Interview croisée de 2 frères Miciens

intinéraire de 2 frères Miciens...

Publié par delfine le 05-01-2009 12:30 (3490 lectures)

Interview croisée de 2 frères Miciens

 

John et Cumulus, est ce que vous connaissiez les MICI avant que Cumulus ne soit diagnostiqué ?

John
: Non, je n’en avais jamais entendu parler auparavant.
Nous avions juste un grand frère qui avait eu un début d’ulcère à l’estomac, mais rien de vraiment méchant.
Je ne pensais même pas qu’un organe comme les intestins pouvait être malade.
Ce n’était pas un organe « noble » pour moi.
Je ne m’en suis jamais vraiment intéressé avant d’être malade.

Cumulus : Non, je n’ai jamais été malade avant.
Je ne savais même pas ce qu’était une maladie chronique, pour preuve, le gastro-entérologue m’a dit de m’arrêter 1 mois pour commencer, et moi, je lui ai répondu, non, sûrement pas, pas plus d’une semaine….

John, qu’as tu ressenti à l’annonce du Crohn de ton frère ?

Je me suis dit, ça te pendait au nez, tu es tellement speed et tu donnes tellement au travail que ton stress a fini par te le faire payer.
Et puis ton environnement, de travail et d’habitat, ton rythme de vie n’était pas évident à gérer.
Je me suis dit que tu avais beaucoup trop donné !

As-tu pensé que tu pourrais être concerné par la suite ?

Non, jamais !
Je pensais être plus zen, avec plus de recul sur mon travail, que ce qui t’arrivait, ne pouvait pas m’atteindre.
Je ne me rendais même pas compte de ce que tu endurais…

Cumulus, t’es tu senti soutenu et compris dans le même temps ?

Soutenu oui…
Compris.. ( soupir), c’est difficile de se faire comprendre par des gens n’ayants pas eu les mêmes souffrances et angoisses.

Se retrouver dans un fauteuil roulant parce qu’on n’a plus la force de marcher, voir les médecins muets devant les questions qu’on leur pose.

En arriver à ne plus vouloir voir la famille, car le miroir de leur regard te fait souffrir encore plus.
Au cours de leurs visites, tu as envie de pleurer et ne pas vouloir le montrer. Et pleurer en les regardant partir, par la fenêtre de l’hôpital.

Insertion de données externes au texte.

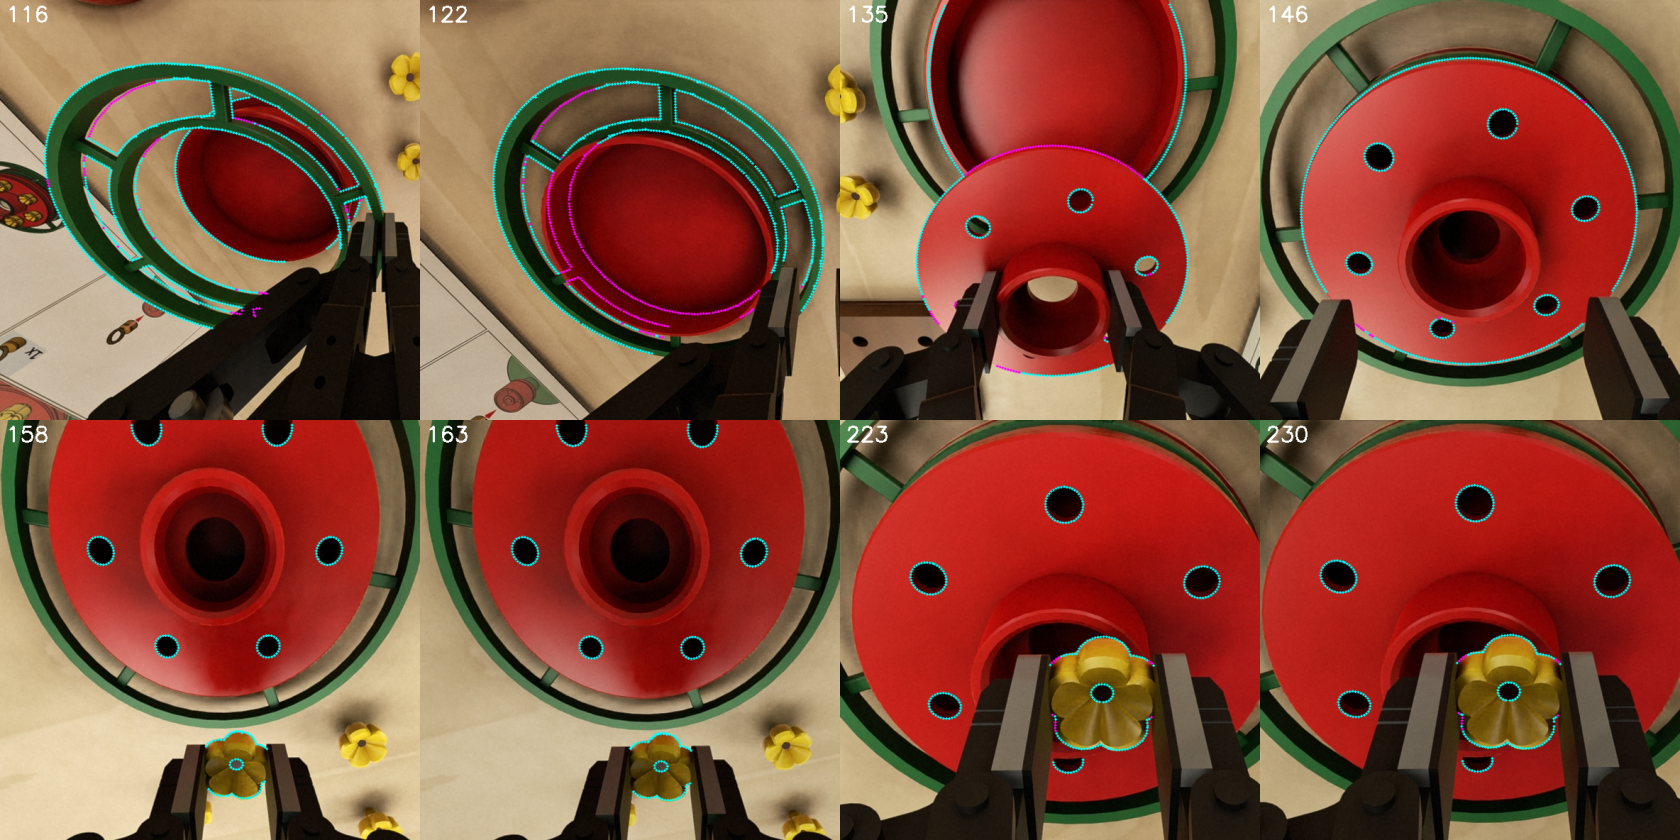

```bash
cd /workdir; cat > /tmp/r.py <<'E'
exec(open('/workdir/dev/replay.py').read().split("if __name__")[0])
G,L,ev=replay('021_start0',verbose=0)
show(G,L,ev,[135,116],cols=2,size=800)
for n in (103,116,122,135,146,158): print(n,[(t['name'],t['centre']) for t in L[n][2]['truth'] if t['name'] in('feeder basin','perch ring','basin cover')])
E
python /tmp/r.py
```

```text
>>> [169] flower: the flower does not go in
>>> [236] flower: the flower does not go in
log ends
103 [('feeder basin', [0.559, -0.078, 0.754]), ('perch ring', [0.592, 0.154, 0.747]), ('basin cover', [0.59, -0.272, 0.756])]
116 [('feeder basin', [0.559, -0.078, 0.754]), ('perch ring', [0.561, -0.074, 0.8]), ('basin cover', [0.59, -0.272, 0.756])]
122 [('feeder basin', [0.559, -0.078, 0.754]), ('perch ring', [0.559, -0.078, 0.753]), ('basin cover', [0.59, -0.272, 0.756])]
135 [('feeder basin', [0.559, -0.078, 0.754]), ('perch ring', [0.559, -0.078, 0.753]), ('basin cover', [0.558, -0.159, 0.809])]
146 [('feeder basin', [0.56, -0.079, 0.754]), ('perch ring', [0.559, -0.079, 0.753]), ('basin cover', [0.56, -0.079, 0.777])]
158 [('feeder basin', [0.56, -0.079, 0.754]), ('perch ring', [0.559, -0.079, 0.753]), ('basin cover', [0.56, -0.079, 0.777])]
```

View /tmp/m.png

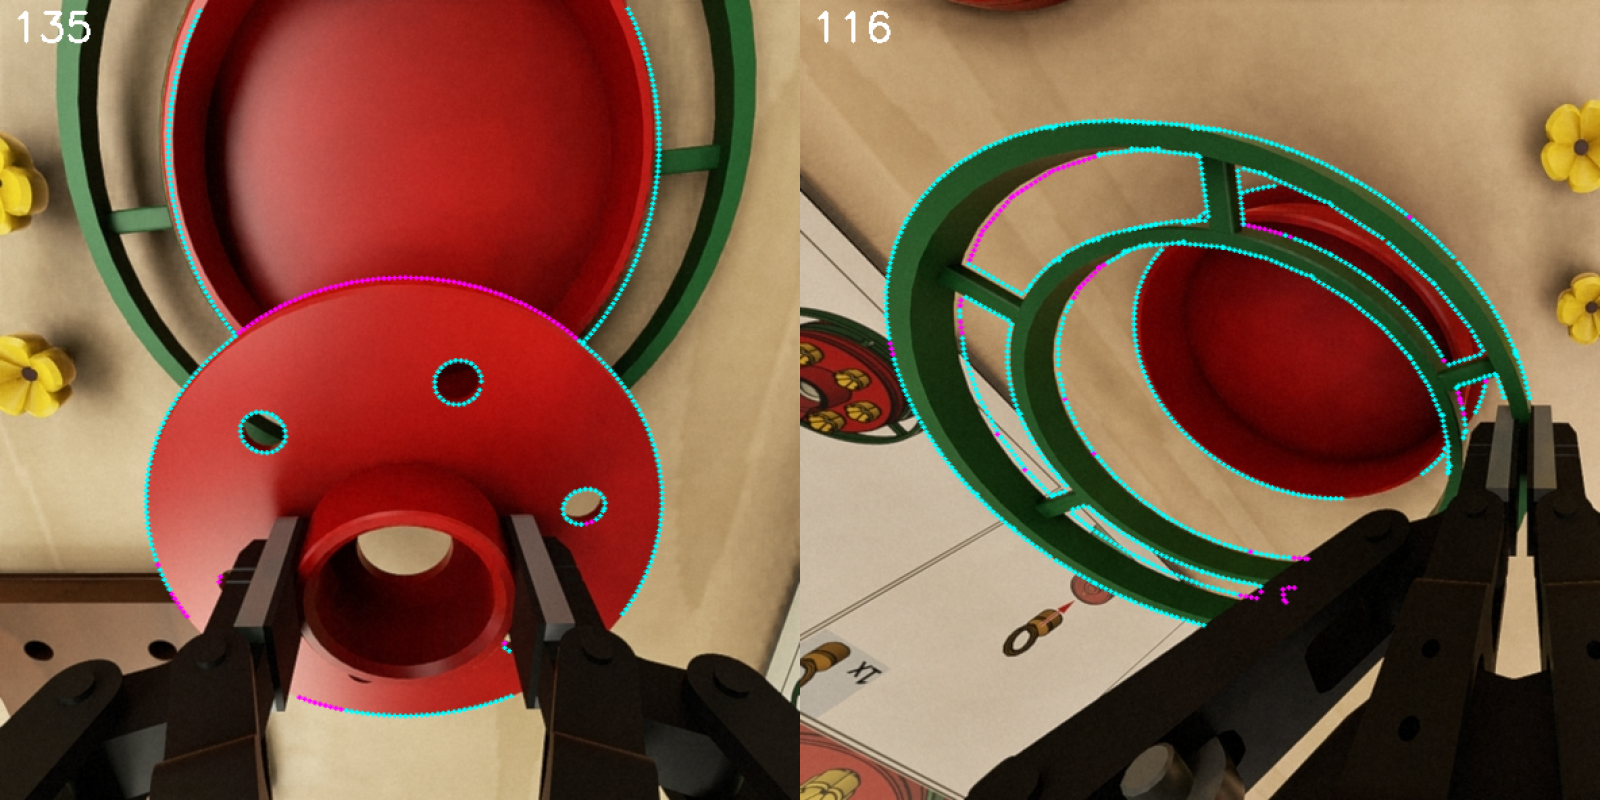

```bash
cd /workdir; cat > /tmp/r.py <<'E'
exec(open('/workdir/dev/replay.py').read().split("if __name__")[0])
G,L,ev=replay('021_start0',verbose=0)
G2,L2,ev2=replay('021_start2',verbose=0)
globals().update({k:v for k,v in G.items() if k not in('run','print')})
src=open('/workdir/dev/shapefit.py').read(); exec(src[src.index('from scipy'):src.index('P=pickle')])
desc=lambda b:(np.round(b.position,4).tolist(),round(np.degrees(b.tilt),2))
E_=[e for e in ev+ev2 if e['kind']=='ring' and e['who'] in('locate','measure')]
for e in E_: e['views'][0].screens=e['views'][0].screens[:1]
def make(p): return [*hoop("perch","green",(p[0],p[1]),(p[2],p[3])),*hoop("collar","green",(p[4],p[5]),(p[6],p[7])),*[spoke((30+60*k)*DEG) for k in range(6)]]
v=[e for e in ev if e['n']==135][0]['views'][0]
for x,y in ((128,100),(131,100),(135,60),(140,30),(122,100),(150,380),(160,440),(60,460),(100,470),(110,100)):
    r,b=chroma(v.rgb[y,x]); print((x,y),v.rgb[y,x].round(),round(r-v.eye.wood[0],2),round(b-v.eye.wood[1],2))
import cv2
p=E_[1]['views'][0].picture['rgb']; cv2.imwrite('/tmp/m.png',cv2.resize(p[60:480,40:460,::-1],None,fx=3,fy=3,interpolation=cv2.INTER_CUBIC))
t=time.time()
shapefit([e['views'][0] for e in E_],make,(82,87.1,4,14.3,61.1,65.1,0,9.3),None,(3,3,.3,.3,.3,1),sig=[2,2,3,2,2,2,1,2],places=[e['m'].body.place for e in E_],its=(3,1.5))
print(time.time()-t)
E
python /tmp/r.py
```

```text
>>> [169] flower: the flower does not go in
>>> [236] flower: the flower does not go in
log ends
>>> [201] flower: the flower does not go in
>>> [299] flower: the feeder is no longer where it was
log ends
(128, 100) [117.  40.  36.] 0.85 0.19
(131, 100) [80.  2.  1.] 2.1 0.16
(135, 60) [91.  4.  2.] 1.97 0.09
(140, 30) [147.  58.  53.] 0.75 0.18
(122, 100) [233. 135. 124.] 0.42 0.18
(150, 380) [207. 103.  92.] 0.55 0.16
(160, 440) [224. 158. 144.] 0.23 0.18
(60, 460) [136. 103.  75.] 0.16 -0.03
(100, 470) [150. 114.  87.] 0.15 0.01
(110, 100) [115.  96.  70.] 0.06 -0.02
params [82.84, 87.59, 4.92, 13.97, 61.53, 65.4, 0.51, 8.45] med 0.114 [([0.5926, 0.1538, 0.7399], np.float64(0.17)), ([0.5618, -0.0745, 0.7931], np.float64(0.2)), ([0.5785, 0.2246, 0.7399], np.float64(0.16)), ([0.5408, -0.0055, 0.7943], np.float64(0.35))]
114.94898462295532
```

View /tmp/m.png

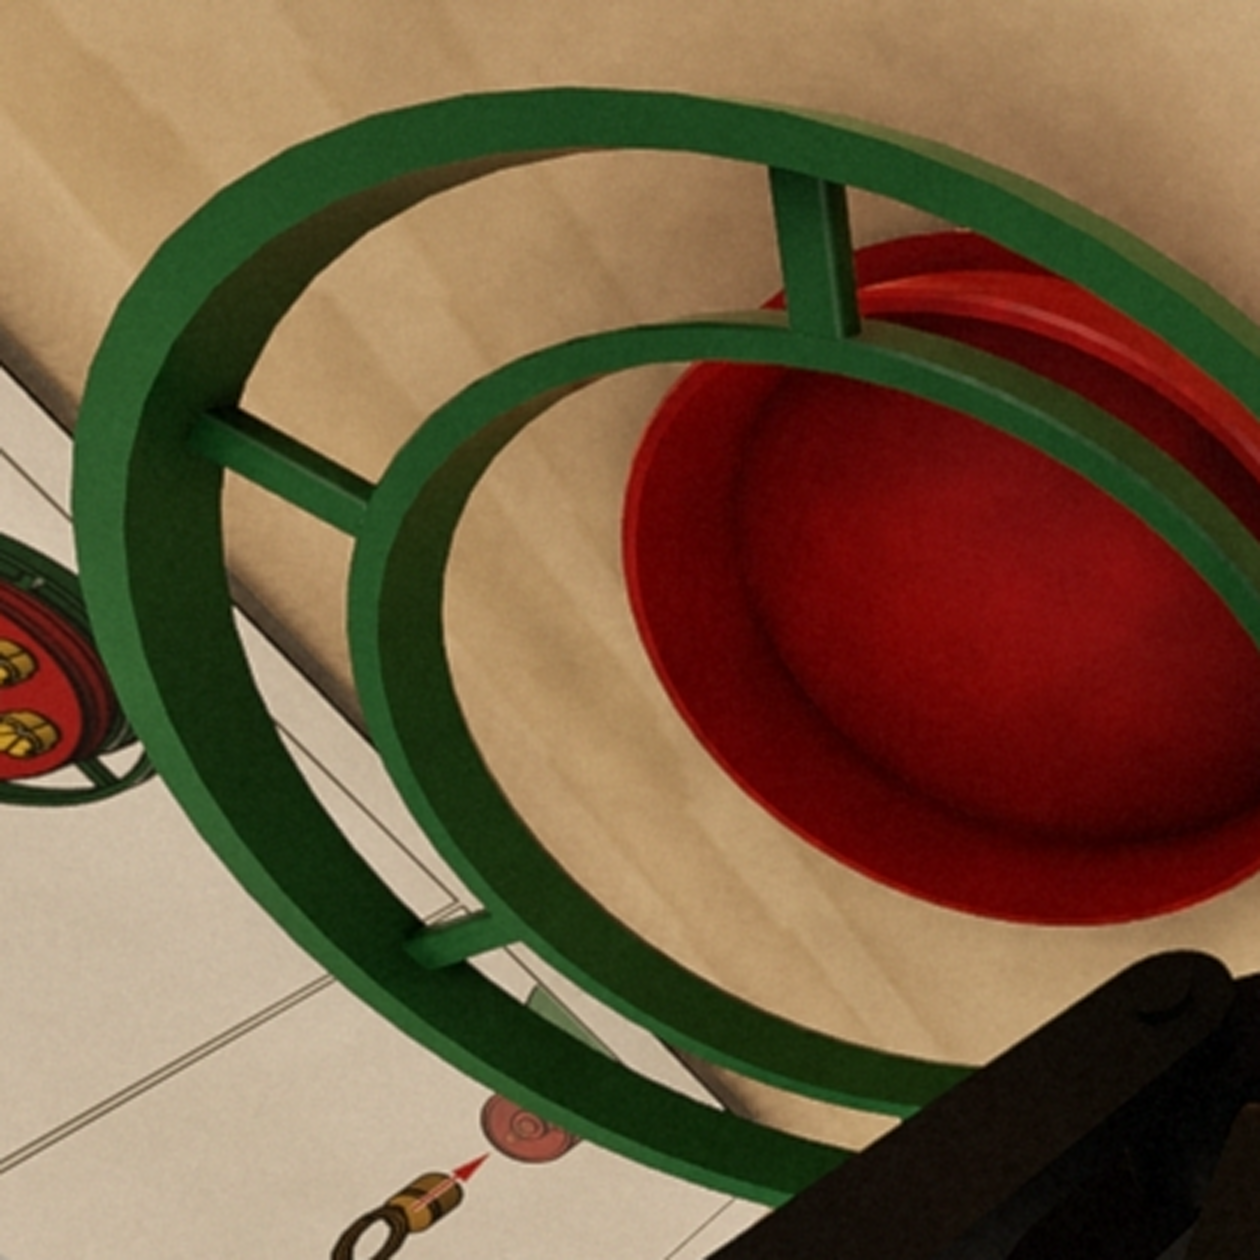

Ce qui m’a tenu, par une nuit où une infirmière ne comptait pas le nombre de fois pour me changer, car je ne pouvais pas me changer tout seul avec mes perfusions et une fièvre à plus de 40°C.
Et cette même infirmière, à prendre sur son temps de repos, pour moi, pour m’expliquer en me tenant la main, qu’ils étaient là pour me soulager et pour m’aider à reprendre espoir et vie…

Cumulus, tu connaissais la maladie quand ton frère a été diagnostiqué à son tour, qu’as tu éprouvé quand il t’a annoncé la RCH ?

De la peine, c’est quelque chose qu’on ne souhaite à personne. Ca ré-ouvre des blessures qui sont parfois plus dures à voir chez les proches que sur soi même.

Que de toute façon, si la maladie est là, il faudra faire avec.
Après, ce que j’ai vu, c’est de ne pas voir les médecins comme des dieux, mais comme des alliés et que la discussion soit ouverte sur les différentes options possibles.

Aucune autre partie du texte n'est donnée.